High temperature collective spin-photon coupling in a microwave cavity

TL;DR

This paper investigates the behavior of collective spin-photon coupling in a microwave cavity across various temperatures, demonstrating partial coherence preservation at high temperatures and confirming recent experimental observations.

Contribution

It provides a theoretical analysis of spin-photon coupling at arbitrary temperatures, extending understanding beyond the low-temperature regime.

Findings

Partial preservation of spin-photon coherence at T < w sqrt{N}/2

Simulation of cavity emission spectrum at different temperatures

Confirmation of recent room-temperature coupling observations

Abstract

An ensemble of N identical noninteracting spins being in thermal equilibrium and coupled to the resonant mode of a lossless microwave cavity is studied at arbitrary temperature T. Near T = 0 the system is known to be in a coupled spin-photon state that manifests itself by the splitting of the cavity mode (vacuum Rabi splitting).

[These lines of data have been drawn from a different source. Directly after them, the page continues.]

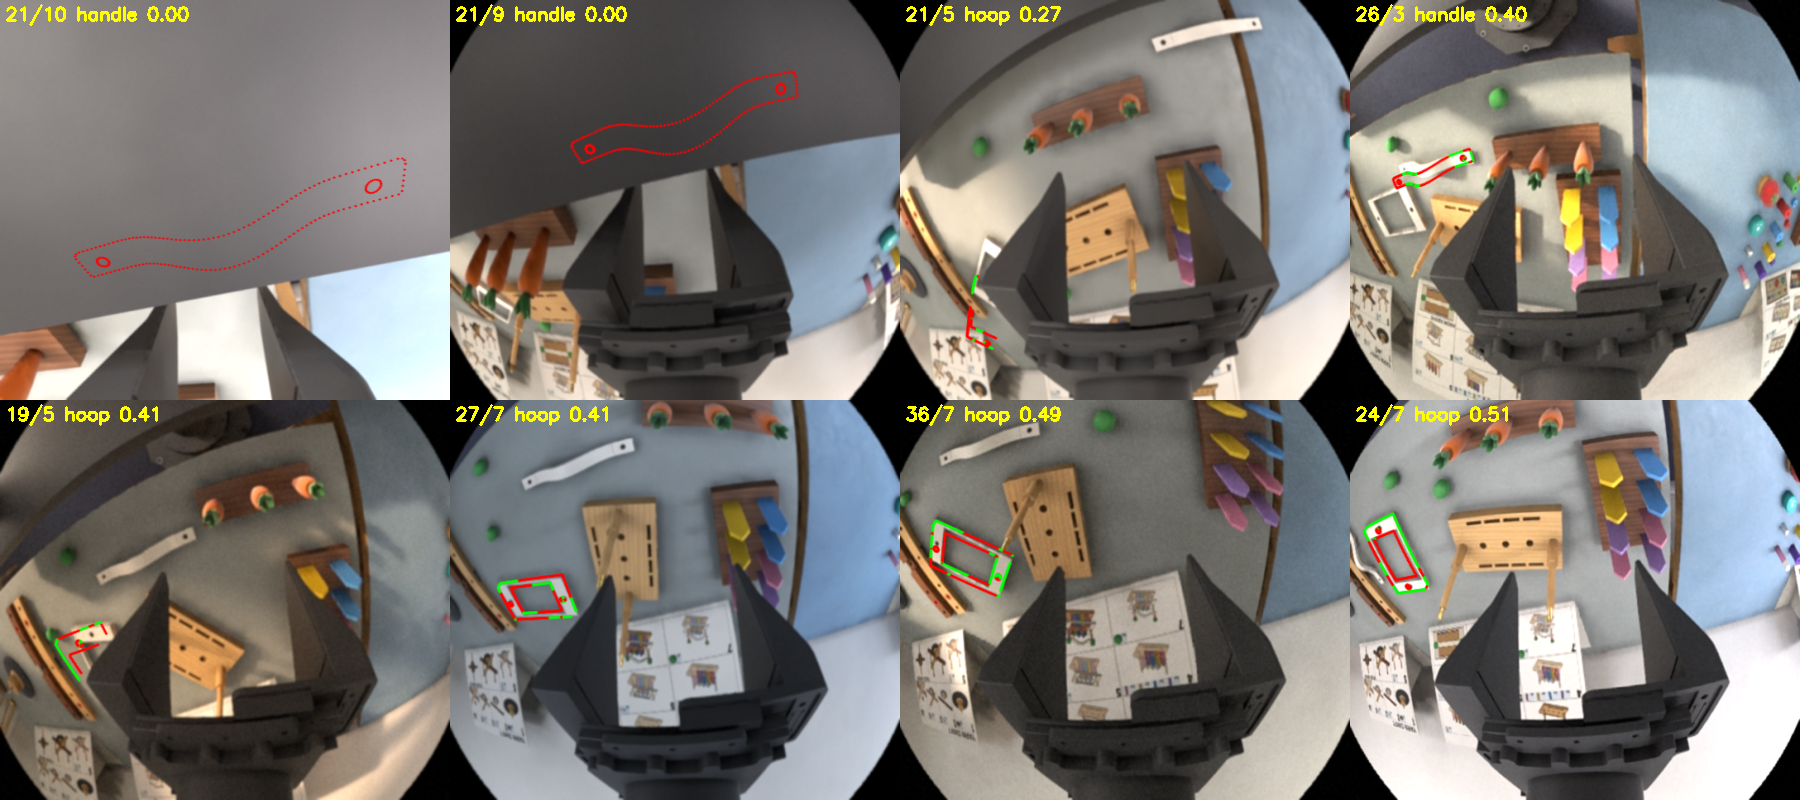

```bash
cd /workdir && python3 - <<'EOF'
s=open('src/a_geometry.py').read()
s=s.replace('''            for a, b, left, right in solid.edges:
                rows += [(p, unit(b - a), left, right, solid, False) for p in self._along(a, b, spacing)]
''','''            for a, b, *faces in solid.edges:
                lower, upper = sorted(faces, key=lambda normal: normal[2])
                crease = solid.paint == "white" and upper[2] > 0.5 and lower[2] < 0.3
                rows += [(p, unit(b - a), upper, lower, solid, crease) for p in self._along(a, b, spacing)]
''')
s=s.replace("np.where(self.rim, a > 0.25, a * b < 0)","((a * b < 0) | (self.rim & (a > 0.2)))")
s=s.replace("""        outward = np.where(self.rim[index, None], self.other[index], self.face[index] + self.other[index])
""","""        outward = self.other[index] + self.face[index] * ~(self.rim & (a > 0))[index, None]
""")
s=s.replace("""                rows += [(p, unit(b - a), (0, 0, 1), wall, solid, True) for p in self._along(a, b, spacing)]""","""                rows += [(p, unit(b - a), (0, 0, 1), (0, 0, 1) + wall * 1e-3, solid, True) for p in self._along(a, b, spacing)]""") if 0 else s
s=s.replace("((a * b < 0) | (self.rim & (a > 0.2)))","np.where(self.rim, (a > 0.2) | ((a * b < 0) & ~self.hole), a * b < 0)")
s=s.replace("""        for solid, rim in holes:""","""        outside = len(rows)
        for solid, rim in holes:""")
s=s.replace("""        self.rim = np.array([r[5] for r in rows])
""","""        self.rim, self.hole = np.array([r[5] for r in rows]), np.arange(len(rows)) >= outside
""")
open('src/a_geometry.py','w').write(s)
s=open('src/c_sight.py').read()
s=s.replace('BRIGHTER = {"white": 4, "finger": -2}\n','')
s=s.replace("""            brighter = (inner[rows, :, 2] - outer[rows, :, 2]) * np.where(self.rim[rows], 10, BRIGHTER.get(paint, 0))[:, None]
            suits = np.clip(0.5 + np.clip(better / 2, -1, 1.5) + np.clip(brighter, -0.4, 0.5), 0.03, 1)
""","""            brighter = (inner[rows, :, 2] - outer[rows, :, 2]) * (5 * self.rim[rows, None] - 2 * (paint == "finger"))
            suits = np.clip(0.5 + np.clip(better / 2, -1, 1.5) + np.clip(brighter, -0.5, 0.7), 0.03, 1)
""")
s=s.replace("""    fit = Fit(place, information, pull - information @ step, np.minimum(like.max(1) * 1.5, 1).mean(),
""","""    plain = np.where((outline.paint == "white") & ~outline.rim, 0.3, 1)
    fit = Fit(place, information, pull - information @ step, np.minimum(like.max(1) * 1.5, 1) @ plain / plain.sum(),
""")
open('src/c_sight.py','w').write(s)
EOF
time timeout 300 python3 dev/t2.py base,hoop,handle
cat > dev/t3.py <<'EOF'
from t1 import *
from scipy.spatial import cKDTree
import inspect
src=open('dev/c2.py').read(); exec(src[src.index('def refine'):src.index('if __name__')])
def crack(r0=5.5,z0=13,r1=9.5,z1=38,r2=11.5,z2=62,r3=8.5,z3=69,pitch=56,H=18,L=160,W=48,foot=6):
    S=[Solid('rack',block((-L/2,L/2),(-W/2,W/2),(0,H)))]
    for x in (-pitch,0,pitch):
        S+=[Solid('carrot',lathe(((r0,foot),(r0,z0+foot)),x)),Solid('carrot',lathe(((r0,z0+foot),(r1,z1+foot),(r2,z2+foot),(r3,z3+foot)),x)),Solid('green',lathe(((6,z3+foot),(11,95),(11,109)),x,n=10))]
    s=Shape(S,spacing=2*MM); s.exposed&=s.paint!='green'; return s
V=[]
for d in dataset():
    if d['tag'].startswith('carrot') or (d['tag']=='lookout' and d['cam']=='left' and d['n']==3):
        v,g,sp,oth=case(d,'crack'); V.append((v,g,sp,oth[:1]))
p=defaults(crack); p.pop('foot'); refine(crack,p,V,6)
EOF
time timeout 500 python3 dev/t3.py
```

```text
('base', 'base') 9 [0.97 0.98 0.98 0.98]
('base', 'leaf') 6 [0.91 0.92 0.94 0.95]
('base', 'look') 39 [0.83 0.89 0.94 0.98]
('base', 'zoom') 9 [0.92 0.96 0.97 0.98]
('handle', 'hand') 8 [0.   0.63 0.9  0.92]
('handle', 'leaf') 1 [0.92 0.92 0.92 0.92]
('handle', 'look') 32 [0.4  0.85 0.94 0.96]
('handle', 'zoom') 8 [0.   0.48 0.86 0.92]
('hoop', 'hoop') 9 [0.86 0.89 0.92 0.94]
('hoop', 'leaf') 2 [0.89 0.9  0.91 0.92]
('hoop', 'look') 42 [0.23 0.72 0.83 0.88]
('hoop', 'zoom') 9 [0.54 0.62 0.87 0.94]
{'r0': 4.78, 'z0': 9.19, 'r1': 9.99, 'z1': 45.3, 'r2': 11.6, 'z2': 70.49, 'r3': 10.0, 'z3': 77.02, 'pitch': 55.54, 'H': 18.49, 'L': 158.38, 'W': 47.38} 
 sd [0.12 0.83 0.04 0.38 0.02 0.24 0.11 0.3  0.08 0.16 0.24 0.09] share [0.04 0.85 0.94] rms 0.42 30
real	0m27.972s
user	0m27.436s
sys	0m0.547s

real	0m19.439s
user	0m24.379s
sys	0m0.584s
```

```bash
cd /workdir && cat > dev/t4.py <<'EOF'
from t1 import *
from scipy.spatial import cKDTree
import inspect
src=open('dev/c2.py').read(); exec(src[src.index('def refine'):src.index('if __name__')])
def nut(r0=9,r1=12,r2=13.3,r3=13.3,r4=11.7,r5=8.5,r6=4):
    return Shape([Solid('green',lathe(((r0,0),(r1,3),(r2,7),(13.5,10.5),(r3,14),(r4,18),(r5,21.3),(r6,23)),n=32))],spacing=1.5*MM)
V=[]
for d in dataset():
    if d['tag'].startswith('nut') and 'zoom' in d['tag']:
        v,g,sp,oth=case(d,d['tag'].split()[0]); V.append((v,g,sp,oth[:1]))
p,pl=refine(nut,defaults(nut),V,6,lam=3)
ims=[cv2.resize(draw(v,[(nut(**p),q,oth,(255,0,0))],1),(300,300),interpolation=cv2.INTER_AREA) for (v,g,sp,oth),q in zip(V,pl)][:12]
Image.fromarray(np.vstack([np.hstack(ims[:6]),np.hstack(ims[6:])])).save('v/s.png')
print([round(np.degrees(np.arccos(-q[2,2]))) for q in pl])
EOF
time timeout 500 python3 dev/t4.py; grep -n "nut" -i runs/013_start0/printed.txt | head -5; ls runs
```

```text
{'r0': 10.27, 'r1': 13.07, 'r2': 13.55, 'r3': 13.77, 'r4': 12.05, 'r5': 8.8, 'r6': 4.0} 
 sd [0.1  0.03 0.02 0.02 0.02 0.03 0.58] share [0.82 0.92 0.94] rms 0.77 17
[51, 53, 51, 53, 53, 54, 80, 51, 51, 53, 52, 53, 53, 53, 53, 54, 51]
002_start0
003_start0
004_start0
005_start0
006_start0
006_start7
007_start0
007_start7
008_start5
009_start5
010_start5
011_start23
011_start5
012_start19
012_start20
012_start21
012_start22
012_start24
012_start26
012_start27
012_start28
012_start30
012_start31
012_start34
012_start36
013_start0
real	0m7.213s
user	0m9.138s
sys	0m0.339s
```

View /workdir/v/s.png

The cavity emission spectrum is simulated for arbitrary T. It is shown that the spin-photon coherence can be partially preserved for T < w sqrt{N}/2, where w is the spin excitation energy, even in case when the spins are randomly directed. The calculations corroborate recent room-temperature observations of the collective coupling between the microwave cavity mode and the electron spin ensemble (NV centers in diamond, DPPH, Fe8 nanomagnets). At higher T, as a consequence of thermal excitations within the spin ensemble, the two lines of the emission spectrum merge into a narrow line with broad wings.